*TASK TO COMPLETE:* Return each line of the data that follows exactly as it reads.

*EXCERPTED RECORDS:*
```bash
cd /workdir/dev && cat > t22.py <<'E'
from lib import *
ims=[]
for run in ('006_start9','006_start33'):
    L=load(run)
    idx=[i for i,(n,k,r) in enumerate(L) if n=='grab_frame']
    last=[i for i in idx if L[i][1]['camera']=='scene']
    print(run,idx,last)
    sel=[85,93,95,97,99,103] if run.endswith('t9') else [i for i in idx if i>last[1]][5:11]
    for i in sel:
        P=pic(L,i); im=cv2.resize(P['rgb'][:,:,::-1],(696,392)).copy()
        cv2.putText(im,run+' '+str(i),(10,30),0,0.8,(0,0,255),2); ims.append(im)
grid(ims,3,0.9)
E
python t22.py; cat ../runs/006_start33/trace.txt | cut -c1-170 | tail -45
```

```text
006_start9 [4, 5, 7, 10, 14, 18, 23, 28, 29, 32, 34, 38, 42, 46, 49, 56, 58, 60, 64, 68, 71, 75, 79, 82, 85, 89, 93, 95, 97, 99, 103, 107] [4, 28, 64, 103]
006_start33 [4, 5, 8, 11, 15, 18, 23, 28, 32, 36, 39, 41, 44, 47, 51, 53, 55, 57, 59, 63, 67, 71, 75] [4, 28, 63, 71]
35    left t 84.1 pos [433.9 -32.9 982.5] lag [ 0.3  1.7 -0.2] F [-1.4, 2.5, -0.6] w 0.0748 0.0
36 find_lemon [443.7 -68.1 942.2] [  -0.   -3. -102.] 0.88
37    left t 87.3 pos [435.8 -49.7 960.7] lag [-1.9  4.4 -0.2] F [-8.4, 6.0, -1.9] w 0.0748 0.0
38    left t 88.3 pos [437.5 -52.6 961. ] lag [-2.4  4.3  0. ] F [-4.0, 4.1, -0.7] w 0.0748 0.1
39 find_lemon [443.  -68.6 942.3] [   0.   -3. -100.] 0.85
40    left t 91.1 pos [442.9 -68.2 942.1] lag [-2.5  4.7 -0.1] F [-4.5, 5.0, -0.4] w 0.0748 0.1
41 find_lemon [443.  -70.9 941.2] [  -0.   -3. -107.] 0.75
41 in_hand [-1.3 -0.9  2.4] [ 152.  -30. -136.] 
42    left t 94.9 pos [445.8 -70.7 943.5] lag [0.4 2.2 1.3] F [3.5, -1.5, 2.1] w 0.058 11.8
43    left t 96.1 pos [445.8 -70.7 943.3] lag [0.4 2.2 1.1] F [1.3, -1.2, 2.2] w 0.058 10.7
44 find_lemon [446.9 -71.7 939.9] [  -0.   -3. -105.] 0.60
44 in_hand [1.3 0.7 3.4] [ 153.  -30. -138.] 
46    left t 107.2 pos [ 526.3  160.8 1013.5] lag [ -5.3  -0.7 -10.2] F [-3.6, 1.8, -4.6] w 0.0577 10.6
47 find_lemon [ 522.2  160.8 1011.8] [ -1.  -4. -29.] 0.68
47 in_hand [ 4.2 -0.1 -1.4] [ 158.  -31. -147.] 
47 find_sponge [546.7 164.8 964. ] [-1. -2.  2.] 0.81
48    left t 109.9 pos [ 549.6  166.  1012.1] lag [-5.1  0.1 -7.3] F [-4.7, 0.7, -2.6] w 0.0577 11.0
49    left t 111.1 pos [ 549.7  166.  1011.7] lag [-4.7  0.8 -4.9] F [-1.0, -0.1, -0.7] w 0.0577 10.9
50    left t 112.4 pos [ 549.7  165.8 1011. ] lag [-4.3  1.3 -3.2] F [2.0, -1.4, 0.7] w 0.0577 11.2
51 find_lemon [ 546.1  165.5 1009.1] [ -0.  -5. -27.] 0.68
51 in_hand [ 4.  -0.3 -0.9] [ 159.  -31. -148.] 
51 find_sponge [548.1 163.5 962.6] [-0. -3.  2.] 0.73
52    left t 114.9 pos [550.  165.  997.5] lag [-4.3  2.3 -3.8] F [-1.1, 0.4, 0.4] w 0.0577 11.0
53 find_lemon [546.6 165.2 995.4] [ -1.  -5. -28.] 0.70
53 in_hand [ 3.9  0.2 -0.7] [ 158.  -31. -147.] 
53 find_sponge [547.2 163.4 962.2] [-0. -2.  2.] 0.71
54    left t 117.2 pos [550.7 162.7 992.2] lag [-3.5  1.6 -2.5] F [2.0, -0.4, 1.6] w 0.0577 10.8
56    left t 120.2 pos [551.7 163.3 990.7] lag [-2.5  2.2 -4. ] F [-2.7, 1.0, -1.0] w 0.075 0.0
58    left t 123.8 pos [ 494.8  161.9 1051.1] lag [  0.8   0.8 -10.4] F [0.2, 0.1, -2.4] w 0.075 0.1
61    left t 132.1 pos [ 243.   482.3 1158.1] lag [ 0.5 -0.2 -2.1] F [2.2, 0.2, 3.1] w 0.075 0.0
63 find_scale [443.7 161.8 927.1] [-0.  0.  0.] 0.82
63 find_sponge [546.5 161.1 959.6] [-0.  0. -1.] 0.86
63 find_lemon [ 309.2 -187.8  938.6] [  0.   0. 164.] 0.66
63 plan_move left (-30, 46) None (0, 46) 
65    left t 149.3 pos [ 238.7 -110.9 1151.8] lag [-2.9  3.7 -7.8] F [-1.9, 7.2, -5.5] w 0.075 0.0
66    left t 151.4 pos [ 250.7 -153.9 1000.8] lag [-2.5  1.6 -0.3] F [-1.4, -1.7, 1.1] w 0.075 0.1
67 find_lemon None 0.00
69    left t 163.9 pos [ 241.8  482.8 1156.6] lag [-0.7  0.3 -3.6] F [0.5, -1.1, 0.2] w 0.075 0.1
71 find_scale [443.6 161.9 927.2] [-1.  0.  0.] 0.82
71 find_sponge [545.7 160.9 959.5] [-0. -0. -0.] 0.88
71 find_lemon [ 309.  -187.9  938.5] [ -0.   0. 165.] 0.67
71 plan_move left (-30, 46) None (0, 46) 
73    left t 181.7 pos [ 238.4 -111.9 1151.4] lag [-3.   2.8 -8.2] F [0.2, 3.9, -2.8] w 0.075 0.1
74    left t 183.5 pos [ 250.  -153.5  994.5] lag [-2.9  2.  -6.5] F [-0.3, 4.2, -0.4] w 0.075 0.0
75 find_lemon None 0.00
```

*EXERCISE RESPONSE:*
```bash
cd /workdir/dev && cat > t22.py <<'E'
from lib import *
ims=[]
for run in ('006_start9','006_start33'):
    L=load(run)
    idx=[i for i,(n,k,r) in enumerate(L) if n=='grab_frame']
    last=[i for i in idx if L[i][1]['camera']=='scene']
    print(run,idx,last)
    sel=[85,93,95,97,99,103] if run.endswith('t9') else [i for i in idx if i>last[1]][5:11]
    for i in sel:
        P=pic(L,i); im=cv2.resize(P['rgb'][:,:,::-1],(696,392)).copy()
        cv2.putText(im,run+' '+str(i),(10,30),0,0.8,(0,0,255),2); ims.append(im)
grid(ims,3,0.9)
E
python t22.py; cat ../runs/006_start33/trace.txt | cut -c1-170 | tail -45
```

```text
006_start9 [4, 5, 7, 10, 14, 18, 23, 28, 29, 32, 34, 38, 42, 46, 49, 56, 58, 60, 64, 68, 71, 75, 79, 82, 85, 89, 93, 95, 97, 99, 103, 107] [4, 28, 64, 103]
006_start33 [4, 5, 8, 11, 15, 18, 23, 28, 32, 36, 39, 41, 44, 47, 51, 53, 55, 57, 59, 63, 67, 71, 75] [4, 28, 63, 71]
35    left t 84.1 pos [433.9 -32.9 982.5] lag [ 0.3  1.7 -0.2] F [-1.4, 2.5, -0.6] w 0.0748 0.0
36 find_lemon [443.7 -68.1 942.2] [  -0.   -3. -102.] 0.88
37    left t 87.3 pos [435.8 -49.7 960.7] lag [-1.9  4.4 -0.2] F [-8.4, 6.0, -1.9] w 0.0748 0.0
38    left t 88.3 pos [437.5 -52.6 961. ] lag [-2.4  4.3  0. ] F [-4.0, 4.1, -0.7] w 0.0748 0.1
39 find_lemon [443.  -68.6 942.3] [   0.   -3. -100.] 0.85
40    left t 91.1 pos [442.9 -68.2 942.1] lag [-2.5  4.7 -0.1] F [-4.5, 5.0, -0.4] w 0.0748 0.1
41 find_lemon [443.  -70.9 941.2] [  -0.   -3. -107.] 0.75
41 in_hand [-1.3 -0.9  2.4] [ 152.  -30. -136.] 
42    left t 94.9 pos [445.8 -70.7 943.5] lag [0.4 2.2 1.3] F [3.5, -1.5, 2.1] w 0.058 11.8
43    left t 96.1 pos [445.8 -70.7 943.3] lag [0.4 2.2 1.1] F [1.3, -1.2, 2.2] w 0.058 10.7
44 find_lemon [446.9 -71.7 939.9] [  -0.   -3. -105.] 0.60
44 in_hand [1.3 0.7 3.4] [ 153.  -30. -138.] 
46    left t 107.2 pos [ 526.3  160.8 1013.5] lag [ -5.3  -0.7 -10.2] F [-3.6, 1.8, -4.6] w 0.0577 10.6
47 find_lemon [ 522.2  160.8 1011.8] [ -1.  -4. -29.] 0.68
47 in_hand [ 4.2 -0.1 -1.4] [ 158.  -31. -147.] 
47 find_sponge [546.7 164.8 964. ] [-1. -2.  2.] 0.81
48    left t 109.9 pos [ 549.6  166.  1012.1] lag [-5.1  0.1 -7.3] F [-4.7, 0.7, -2.6] w 0.0577 11.0
49    left t 111.1 pos [ 549.7  166.  1011.7] lag [-4.7  0.8 -4.9] F [-1.0, -0.1, -0.7] w 0.0577 10.9
50    left t 112.4 pos [ 549.7  165.8 1011. ] lag [-4.3  1.3 -3.2] F [2.0, -1.4, 0.7] w 0.0577 11.2
51 find_lemon [ 546.1  165.5 1009.1] [ -0.  -5. -27.] 0.68
51 in_hand [ 4.  -0.3 -0.9] [ 159.  -31. -148.] 
51 find_sponge [548.1 163.5 962.6] [-0. -3.  2.] 0.73
52    left t 114.9 pos [550.  165.  997.5] lag [-4.3  2.3 -3.8] F [-1.1, 0.4, 0.4] w 0.0577 11.0
53 find_lemon [546.6 165.2 995.4] [ -1.  -5. -28.] 0.70
53 in_hand [ 3.9  0.2 -0.7] [ 158.  -31. -147.] 
53 find_sponge [547.2 163.4 962.2] [-0. -2.  2.] 0.71
54    left t 117.2 pos [550.7 162.7 992.2] lag [-3.5  1.6 -2.5] F [2.0, -0.4, 1.6] w 0.0577 10.8
56    left t 120.2 pos [551.7 163.3 990.7] lag [-2.5  2.2 -4. ] F [-2.7, 1.0, -1.0] w 0.075 0.0
58    left t 123.8 pos [ 494.8  161.9 1051.1] lag [  0.8   0.8 -10.4] F [0.2, 0.1, -2.4] w 0.075 0.1
61    left t 132.1 pos [ 243.   482.3 1158.1] lag [ 0.5 -0.2 -2.1] F [2.2, 0.2, 3.1] w 0.075 0.0
63 find_scale [443.7 161.8 927.1] [-0.  0.  0.] 0.82
63 find_sponge [546.5 161.1 959.6] [-0.  0. -1.] 0.86
63 find_lemon [ 309.2 -187.8  938.6] [  0.   0. 164.] 0.66
63 plan_move left (-30, 46) None (0, 46) 
65    left t 149.3 pos [ 238.7 -110.9 1151.8] lag [-2.9  3.7 -7.8] F [-1.9, 7.2, -5.5] w 0.075 0.0
66    left t 151.4 pos [ 250.7 -153.9 1000.8] lag [-2.5  1.6 -0.3] F [-1.4, -1.7, 1.1] w 0.075 0.1
67 find_lemon None 0.00
69    left t 163.9 pos [ 241.8  482.8 1156.6] lag [-0.7  0.3 -3.6] F [0.5, -1.1, 0.2] w 0.075 0.1
71 find_scale [443.6 161.9 927.2] [-1.  0.  0.] 0.82
71 find_sponge [545.7 160.9 959.5] [-0. -0. -0.] 0.88
71 find_lemon [ 309.  -187.9  938.5] [ -0.   0. 165.] 0.67
71 plan_move left (-30, 46) None (0, 46) 
73    left t 181.7 pos [ 238.4 -111.9 1151.4] lag [-3.   2.8 -8.2] F [0.2, 3.9, -2.8] w 0.075 0.1
74    left t 183.5 pos [ 250.  -153.5  994.5] lag [-2.9  2.  -6.5] F [-0.3, 4.2, -0.4] w 0.075 0.0
75 find_lemon None 0.00
```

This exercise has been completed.